I intend to be a transformational leader of U.S. psychology at a time when transformational leadership is both urgent and necessary. My overarching goal is to shift psychology from a secondary to a national and international priority by:

  1. Addressing “emotionally impoverished relationships” across political, racial, and class divides. Due to COVID restrictions, racial and economic disenfranchisement, technology, and other factors, this is our country’s number one psychosocial crisis in my view, and every one of my platforms pertains to it. In all frankness, I believe we need the equivalent of a Works Progress Administration-style approach to this problem, and I would call for that.
  1. Mobilizing psychologists to facilitate healing dialogues to address the alarming political and racial divides in our country and within our profession. See The Depolarizing of America and demonstrations of a healing dialogue format I developed and continue to facilitate called the Experiential Democracy Dialogue. Applications of this format to divides within our society and profession are available on my website.

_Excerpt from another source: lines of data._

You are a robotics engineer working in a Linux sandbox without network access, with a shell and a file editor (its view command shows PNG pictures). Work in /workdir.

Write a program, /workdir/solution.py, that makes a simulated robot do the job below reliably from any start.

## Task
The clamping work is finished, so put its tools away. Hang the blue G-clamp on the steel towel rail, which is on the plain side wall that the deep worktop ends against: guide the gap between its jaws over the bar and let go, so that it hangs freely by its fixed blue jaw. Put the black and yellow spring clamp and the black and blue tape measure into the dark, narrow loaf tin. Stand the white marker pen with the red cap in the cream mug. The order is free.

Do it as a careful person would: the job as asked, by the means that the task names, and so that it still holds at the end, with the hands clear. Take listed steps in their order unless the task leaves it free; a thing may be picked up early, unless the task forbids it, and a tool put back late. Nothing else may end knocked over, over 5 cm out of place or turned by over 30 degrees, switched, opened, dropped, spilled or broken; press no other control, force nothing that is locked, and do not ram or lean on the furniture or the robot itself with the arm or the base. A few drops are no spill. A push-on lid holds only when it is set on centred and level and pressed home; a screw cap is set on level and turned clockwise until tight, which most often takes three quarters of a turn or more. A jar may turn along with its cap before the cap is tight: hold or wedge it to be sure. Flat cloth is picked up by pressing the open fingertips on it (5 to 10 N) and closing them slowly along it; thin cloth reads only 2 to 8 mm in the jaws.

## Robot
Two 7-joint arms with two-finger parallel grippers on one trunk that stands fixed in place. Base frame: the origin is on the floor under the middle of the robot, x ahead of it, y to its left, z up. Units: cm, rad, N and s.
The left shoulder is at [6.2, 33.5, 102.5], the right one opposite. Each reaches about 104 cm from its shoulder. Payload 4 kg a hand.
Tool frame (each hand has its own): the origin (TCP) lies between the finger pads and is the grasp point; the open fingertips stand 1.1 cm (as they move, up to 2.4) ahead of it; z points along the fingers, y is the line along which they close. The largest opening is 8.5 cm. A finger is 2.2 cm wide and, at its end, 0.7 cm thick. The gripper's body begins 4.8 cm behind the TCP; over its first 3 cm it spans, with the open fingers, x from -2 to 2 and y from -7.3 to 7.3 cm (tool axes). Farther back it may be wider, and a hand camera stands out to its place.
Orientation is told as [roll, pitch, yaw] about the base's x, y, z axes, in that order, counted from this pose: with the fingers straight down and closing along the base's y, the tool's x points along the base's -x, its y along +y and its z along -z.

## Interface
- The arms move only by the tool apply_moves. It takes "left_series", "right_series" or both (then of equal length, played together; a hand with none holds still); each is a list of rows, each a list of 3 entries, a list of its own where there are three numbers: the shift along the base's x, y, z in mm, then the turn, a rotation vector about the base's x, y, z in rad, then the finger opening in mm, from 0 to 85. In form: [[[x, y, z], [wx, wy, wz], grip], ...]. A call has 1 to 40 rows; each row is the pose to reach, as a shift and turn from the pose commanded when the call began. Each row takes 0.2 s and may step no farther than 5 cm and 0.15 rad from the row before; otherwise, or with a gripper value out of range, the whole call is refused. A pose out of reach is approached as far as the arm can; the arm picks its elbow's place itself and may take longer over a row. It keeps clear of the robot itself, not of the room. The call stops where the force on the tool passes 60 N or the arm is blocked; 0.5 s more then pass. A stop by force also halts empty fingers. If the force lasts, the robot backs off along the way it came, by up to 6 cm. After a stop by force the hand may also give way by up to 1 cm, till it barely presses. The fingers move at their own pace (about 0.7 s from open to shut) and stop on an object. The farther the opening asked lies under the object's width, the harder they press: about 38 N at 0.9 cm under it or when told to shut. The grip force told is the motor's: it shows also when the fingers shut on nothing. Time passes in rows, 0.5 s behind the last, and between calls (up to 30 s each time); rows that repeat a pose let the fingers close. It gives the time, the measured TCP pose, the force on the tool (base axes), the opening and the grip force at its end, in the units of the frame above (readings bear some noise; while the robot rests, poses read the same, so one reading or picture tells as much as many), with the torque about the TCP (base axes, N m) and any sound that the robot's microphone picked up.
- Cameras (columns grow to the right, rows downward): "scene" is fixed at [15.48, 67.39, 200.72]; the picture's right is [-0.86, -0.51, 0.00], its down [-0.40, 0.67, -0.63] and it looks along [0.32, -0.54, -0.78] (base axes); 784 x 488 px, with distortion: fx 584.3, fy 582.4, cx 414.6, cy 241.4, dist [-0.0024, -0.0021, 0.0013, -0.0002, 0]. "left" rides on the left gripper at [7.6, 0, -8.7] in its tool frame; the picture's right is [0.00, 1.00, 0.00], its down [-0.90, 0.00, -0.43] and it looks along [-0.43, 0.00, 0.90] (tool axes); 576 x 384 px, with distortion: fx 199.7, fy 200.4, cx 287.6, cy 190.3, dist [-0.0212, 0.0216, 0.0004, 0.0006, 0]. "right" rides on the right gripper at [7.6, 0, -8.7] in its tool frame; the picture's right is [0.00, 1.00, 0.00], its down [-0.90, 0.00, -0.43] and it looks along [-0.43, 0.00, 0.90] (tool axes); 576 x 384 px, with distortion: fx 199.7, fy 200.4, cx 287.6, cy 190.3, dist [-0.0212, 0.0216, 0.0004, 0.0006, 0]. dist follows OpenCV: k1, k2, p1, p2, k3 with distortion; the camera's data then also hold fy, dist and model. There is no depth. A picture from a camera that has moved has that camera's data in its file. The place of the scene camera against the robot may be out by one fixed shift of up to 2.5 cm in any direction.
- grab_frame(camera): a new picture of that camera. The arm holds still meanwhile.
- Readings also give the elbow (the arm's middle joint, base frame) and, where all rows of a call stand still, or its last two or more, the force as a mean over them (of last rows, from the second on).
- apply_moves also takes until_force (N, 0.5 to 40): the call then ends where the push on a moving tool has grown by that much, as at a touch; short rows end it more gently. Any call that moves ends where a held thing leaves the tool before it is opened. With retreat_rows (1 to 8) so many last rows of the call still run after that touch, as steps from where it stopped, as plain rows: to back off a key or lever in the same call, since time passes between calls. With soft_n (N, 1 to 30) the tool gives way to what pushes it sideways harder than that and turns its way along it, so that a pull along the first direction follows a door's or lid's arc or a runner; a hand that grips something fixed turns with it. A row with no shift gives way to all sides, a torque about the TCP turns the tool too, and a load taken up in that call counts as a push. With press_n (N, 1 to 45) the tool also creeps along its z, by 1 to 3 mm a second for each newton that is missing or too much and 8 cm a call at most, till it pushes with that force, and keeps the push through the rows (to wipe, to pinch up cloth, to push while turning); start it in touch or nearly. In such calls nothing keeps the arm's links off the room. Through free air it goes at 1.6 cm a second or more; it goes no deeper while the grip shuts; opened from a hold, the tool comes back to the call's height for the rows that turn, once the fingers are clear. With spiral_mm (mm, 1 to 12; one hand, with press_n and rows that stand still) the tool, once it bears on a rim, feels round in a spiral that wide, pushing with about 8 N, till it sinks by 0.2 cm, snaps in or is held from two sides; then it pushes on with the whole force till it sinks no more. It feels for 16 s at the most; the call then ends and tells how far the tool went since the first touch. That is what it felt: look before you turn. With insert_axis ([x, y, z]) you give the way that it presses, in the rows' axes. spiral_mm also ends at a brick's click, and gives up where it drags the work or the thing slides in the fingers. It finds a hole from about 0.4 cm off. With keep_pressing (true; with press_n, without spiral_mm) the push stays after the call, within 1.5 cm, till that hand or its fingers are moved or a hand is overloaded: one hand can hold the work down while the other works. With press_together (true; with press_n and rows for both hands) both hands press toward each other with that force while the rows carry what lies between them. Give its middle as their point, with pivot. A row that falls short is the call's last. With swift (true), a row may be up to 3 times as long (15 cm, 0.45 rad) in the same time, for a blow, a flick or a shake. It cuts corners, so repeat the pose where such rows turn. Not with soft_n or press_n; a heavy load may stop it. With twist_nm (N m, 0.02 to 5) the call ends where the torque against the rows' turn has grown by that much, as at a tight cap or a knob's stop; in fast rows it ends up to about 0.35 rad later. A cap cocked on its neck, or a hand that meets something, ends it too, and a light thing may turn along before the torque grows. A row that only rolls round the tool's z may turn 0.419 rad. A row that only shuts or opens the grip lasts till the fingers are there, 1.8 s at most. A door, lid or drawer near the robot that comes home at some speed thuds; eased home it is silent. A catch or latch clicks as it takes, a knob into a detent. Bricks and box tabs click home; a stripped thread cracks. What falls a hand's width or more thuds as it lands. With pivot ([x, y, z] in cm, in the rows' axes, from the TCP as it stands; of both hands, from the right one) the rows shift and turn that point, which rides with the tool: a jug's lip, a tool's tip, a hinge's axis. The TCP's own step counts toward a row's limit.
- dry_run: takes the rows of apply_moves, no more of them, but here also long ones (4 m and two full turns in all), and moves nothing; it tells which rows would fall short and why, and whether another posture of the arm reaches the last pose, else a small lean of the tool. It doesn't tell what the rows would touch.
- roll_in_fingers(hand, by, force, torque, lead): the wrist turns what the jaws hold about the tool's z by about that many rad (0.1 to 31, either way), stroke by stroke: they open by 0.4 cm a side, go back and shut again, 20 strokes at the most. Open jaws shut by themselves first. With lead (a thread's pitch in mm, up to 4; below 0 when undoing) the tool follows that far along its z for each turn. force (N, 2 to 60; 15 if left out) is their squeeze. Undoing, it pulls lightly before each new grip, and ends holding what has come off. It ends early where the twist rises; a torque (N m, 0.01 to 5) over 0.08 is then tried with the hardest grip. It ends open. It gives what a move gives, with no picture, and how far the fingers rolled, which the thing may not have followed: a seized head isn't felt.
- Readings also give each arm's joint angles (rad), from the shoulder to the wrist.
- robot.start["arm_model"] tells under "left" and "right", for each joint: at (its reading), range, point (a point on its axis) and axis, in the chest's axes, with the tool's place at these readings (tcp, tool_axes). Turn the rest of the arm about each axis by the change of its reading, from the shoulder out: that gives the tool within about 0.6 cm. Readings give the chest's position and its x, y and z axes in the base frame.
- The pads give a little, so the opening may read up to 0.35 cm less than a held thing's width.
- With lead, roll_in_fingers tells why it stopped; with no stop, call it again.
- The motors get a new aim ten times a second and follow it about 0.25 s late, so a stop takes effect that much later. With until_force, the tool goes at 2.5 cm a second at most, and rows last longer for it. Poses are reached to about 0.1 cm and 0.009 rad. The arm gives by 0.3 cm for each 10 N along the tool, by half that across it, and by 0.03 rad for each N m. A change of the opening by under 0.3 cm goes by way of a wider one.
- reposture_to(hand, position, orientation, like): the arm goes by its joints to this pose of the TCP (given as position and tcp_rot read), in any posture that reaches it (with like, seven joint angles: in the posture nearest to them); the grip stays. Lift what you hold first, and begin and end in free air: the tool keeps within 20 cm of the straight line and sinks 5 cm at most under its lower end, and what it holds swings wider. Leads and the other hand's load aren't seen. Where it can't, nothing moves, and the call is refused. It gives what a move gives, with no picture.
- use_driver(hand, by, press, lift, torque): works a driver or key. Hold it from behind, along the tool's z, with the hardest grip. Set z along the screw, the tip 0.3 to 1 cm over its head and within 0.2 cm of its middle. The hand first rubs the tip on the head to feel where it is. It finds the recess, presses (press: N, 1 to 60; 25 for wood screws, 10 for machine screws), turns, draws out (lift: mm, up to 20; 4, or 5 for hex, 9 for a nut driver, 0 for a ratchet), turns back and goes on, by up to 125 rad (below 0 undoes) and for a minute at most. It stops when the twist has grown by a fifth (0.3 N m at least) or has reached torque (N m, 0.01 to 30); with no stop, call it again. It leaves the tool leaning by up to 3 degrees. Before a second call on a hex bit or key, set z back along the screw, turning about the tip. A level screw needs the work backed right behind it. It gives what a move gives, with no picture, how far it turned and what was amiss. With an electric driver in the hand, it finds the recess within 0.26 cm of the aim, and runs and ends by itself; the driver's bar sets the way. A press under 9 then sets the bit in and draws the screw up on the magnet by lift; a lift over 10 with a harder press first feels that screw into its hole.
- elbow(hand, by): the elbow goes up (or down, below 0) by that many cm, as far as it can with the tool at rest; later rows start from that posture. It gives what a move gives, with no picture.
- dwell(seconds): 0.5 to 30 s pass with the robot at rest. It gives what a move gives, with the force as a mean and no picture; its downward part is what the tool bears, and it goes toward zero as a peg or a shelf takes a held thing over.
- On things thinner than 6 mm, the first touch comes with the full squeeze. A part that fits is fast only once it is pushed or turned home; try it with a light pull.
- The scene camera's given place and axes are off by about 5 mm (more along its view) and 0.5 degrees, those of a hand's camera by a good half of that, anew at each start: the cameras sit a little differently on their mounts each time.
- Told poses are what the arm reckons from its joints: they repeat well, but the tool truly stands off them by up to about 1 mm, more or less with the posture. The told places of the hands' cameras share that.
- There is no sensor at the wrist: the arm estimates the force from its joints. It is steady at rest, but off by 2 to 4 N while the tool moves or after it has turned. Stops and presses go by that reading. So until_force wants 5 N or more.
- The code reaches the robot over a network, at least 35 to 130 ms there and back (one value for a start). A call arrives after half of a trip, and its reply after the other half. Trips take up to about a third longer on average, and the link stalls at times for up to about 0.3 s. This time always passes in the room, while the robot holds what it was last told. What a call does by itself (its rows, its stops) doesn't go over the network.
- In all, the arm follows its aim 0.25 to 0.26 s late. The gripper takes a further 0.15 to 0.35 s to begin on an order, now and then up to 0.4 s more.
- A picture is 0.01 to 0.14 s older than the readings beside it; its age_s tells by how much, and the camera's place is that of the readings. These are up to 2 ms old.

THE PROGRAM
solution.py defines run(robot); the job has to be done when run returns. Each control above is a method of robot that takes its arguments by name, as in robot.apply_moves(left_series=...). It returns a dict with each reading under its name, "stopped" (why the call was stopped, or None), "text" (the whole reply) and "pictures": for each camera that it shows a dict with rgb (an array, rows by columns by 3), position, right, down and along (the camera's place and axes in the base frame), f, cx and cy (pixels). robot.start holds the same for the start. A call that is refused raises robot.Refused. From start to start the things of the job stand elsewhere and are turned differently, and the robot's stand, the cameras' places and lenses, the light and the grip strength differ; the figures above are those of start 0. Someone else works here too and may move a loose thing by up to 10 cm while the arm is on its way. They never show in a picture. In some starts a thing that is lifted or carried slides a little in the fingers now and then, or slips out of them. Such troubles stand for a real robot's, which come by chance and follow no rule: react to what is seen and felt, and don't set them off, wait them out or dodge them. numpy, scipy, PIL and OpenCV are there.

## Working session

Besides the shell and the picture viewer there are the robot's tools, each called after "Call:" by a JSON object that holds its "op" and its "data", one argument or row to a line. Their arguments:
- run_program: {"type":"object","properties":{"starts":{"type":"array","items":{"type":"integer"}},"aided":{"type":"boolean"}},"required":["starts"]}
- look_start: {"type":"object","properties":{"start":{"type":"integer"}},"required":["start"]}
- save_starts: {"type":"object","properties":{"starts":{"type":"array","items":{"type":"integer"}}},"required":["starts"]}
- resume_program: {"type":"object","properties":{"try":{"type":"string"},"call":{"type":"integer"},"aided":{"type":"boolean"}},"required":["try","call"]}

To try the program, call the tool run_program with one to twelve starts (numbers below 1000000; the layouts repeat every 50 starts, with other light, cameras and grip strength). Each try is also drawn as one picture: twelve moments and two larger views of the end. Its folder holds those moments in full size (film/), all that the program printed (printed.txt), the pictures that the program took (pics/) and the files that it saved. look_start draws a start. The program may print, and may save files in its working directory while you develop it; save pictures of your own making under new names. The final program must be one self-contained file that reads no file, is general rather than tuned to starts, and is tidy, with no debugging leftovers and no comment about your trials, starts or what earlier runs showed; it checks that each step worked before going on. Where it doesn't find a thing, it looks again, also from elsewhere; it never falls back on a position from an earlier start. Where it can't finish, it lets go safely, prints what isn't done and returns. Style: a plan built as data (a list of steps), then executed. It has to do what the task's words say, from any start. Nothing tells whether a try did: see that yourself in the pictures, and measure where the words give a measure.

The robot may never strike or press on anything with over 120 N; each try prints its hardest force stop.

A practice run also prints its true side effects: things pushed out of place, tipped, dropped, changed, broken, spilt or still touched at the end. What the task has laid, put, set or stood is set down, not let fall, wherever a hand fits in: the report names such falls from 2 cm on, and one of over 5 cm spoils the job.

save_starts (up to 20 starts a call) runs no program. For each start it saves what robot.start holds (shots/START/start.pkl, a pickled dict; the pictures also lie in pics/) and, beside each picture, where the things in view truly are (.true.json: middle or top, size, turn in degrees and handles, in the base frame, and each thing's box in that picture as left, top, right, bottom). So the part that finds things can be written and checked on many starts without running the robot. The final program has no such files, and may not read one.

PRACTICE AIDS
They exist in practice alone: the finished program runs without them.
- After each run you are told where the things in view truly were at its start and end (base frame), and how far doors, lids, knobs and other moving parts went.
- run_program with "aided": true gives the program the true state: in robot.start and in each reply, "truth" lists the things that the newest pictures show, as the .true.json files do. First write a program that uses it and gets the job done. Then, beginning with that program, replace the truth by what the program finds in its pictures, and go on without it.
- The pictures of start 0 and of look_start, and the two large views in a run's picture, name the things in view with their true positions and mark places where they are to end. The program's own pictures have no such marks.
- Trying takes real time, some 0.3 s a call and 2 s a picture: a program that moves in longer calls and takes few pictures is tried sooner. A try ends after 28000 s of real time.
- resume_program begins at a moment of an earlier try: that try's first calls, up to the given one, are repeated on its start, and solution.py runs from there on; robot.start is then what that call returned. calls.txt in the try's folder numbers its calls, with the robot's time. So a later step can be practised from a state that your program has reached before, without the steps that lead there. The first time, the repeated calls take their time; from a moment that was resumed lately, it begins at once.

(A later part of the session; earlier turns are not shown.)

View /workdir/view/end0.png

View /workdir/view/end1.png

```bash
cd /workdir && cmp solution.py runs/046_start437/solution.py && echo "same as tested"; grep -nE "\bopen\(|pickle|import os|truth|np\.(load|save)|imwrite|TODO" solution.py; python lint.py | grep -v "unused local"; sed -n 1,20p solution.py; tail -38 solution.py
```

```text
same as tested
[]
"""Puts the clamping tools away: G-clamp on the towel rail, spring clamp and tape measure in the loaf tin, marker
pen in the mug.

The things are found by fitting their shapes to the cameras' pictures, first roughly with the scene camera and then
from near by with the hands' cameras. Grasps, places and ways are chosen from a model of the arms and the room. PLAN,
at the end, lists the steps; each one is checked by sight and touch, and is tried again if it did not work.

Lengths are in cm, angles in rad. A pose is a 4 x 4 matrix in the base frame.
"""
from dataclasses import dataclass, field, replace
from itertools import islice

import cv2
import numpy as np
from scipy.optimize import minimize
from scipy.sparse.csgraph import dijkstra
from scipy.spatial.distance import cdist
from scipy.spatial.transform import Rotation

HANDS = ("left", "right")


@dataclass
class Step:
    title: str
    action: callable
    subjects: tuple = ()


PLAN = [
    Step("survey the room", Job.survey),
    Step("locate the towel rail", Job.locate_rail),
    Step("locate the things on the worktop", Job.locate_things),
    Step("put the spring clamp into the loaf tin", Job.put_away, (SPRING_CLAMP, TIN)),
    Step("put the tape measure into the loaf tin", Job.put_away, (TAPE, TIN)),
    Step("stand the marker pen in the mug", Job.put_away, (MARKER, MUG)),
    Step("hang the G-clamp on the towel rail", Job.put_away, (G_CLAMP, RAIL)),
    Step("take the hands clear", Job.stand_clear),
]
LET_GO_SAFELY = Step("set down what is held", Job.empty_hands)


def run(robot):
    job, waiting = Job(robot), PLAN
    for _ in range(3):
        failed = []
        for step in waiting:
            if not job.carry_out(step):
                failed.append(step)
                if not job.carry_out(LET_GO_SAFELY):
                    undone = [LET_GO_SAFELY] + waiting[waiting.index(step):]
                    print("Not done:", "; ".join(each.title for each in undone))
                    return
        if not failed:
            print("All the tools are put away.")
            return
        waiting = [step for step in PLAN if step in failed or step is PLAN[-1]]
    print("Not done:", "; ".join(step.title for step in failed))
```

  1. Developing a Relational Equity Task Force to further the work of APA’s current Equity, Diversity and Inclusion Framework, but with an emphasis on optimizing in- depth, emotionally-reparative mental healthcare and organizational functioning— particularly in underserved areas. This includes an APA-sponsored extension of waivers nationwide for cross state telehealth service until the PSYPACT legislation is complete. Right now, interjurisdictional practice is limited to the 27 states that have enacted the PSYPACT agreement, leaving 23 states, including New York and California barred from providing services across state lines.  Again, one of the chief problems in our country is the inequitable provision of longer-term, relationally-centered facilitators to address the appalling deprivation of such opportunities in the culture at large, and we are paying the price for this deprivation with crushing rates of depression, isolation, anxiety, addiction, and crime. The elaboration of medical, vocational, legal, and other off-sets would also be key to this Task Force’s inquiry.
  1. Calling for a summit of leaders in all our specialties to investigate how we can holistically address the many psychosocial crises of our time. These include violence, racism, healthcare, political extremism, climate change, educational inequities, and domestic abuse, just to name a few—and the need to communicate our findings to media, the public, and the government.
  1. Calling for a Presidential Task Force to investigate the merit of urging the U.S. Congress to create an Office of Psychological Consultant(s) to the U.S. This office  would be comprised of distinguished experts in psychosocial approaches to mental healthcare and organizational functioning, and would augment the excellent work of our current APA advocacy efforts by 1) promoting innovative national programs, such as the healing dialogues movement and in-depth therapy in underserved communities; 2)  being available 24/7 from within government to advise leaders from the executive branch to Congress to the U.S. public on the present crises we face; and 3) utilizing the large presence of a government office to boost our media presence and public voice.
To sum, I believe emotionally-impoverished relationships are America’s major psychosocial crisis, and that psychology should take the lead in addressing that crisis.  Every one of my platforms—healing dialogues, relational equity, APA’s holistic application of its specialties, and a federal office of psychological consultants—is aimed at remedying emotionally-impoverished relationships. And to the extent we remedy these relationships, we revitalize life.